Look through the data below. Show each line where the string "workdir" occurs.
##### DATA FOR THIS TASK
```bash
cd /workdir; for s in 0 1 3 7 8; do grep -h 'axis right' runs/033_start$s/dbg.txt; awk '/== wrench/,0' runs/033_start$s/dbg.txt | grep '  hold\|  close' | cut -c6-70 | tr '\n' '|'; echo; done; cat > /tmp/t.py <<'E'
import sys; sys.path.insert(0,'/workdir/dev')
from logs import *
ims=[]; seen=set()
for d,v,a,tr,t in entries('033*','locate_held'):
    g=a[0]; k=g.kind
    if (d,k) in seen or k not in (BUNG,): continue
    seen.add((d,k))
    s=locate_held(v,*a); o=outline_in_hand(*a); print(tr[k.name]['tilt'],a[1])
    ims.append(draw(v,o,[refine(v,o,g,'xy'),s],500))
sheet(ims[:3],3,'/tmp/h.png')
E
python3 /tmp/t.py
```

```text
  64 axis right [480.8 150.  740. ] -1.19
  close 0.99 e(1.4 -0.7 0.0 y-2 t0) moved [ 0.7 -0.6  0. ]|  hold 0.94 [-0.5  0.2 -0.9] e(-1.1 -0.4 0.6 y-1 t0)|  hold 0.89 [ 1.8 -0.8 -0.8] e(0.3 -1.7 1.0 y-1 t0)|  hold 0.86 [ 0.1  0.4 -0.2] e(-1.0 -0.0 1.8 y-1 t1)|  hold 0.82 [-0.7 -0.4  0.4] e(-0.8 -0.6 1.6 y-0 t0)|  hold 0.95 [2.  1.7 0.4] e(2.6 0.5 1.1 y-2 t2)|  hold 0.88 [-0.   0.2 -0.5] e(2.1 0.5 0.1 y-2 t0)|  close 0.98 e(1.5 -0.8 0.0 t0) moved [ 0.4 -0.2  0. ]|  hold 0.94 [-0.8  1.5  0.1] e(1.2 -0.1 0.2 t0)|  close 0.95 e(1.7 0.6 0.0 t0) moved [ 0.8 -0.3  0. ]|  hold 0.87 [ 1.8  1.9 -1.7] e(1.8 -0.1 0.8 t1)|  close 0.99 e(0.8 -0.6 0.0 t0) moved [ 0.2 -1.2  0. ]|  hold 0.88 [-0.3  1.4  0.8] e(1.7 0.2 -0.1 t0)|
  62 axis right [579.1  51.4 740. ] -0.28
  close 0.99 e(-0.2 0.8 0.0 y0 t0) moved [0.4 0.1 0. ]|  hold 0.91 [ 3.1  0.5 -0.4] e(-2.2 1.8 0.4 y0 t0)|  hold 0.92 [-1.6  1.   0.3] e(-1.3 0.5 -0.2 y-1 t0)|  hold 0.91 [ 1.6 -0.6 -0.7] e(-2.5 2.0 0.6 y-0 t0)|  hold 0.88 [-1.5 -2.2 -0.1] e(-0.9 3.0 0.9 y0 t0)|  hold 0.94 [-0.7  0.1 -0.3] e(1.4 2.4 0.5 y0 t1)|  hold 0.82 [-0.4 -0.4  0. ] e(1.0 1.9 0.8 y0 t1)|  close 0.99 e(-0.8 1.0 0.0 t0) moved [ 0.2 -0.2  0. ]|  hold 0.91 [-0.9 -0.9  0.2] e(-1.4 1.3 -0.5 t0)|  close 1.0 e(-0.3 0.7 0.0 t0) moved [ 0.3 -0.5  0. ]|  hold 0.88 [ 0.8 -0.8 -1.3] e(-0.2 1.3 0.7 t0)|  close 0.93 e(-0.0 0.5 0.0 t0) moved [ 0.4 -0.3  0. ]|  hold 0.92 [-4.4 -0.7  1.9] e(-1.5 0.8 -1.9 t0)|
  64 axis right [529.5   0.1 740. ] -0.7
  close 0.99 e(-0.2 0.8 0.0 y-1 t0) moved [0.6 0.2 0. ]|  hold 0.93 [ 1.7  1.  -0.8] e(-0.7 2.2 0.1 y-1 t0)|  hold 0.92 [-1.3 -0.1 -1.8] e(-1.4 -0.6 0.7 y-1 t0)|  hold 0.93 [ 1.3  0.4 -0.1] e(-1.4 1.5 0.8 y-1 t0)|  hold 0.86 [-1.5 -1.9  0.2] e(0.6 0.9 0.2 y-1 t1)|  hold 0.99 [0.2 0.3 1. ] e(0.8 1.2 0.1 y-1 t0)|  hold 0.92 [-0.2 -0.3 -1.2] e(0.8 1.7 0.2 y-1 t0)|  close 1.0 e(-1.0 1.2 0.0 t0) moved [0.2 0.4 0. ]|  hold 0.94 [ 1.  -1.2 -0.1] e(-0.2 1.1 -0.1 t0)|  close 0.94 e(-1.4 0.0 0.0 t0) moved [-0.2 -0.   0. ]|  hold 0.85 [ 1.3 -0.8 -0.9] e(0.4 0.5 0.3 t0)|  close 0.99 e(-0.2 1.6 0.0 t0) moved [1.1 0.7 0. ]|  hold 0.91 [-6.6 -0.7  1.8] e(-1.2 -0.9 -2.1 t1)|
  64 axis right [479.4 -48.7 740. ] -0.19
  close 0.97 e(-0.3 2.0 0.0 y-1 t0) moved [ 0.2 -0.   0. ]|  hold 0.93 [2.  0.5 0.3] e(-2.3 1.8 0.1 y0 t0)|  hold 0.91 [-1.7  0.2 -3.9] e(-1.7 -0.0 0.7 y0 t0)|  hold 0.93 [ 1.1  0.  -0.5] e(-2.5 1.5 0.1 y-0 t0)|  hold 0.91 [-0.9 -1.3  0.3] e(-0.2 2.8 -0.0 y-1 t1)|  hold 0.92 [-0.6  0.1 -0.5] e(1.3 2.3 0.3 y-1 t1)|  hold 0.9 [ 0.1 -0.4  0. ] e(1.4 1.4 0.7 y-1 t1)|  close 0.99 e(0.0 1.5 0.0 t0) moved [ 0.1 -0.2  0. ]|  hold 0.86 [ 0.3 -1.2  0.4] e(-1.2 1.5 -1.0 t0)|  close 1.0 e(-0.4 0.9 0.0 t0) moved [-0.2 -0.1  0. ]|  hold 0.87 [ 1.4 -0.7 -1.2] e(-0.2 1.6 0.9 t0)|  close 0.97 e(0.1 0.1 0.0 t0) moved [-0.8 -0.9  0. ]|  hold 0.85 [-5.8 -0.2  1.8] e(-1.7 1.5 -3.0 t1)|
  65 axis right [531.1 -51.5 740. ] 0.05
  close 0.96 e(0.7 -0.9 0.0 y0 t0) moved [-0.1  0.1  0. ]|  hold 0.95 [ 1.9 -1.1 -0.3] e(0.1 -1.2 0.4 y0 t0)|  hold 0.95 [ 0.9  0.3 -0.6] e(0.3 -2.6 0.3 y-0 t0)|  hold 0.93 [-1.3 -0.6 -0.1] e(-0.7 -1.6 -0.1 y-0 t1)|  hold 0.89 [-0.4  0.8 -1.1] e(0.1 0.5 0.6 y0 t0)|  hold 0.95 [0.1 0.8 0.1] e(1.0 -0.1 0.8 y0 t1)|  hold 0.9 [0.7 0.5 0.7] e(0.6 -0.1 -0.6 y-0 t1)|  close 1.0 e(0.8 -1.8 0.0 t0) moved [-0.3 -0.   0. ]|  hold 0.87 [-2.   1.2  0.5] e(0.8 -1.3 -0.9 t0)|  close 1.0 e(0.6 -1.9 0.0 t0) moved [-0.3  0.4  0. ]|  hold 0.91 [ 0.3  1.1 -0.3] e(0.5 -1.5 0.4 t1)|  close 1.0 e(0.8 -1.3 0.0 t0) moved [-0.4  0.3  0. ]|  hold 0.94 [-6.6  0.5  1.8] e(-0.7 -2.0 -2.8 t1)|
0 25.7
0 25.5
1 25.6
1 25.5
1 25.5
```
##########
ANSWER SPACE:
cd /workdir; for s in 0 1 3 7 8; do grep -h 'axis right' runs/033_start$s/dbg.txt; awk '/== wrench/,0' runs/033_start$s/dbg.txt | grep '  hold\|  close' | cut -c6-70 | tr '\n' '|'; echo; done; cat > /tmp/t.py <<'E'
import sys; sys.path.insert(0,'/workdir/dev')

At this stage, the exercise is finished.